Anuj Mubayi is an associate director in PRECISIONheor’s Advanced Modeling Group. He is an applied and computational mathematical scientist with more than 10 years of experience working on modeling problems that are of interest to the public health communities, such as the design and evaluation of cost-effective intervention programs in the healthcare sector.  
  Aditi Ghosh is a tenure-track assistant professor at Texas A&M University-Commerce. Her research interests are in mathematical biology and her critical research work involves projects in hepatology. Ghosh helps prepare undergraduate students for cutting-edge, modeling-based interdisciplinary research projects and model competitions, including the SIMIODE Challenge Using Differential Equations Modeling and COMAP’s international contests in modeling. 

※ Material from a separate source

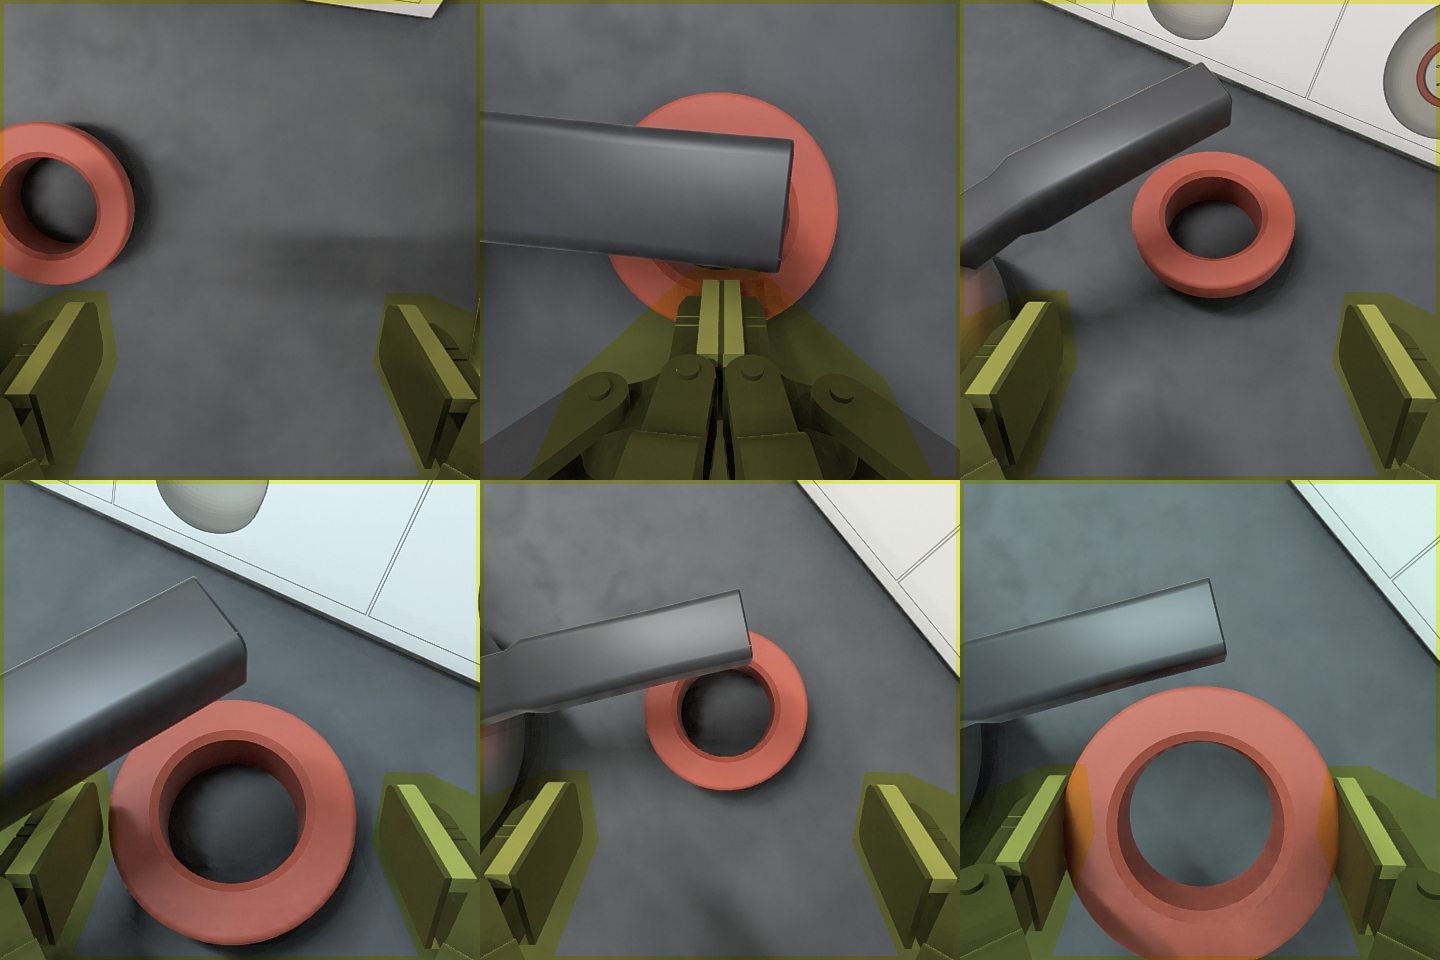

  Madhav Marathe is an endowed Distinguished Professor in Biocomplexity, director of the Network Systems Science and Advanced Computing Division in the Biocomplexity Institute, and a tenured professor of computer science at the University of Virginia. His areas of expertise are network science, artificial intelligence, high-performance computing, computational epidemiology, biological and socially coupled systems, and data analytics.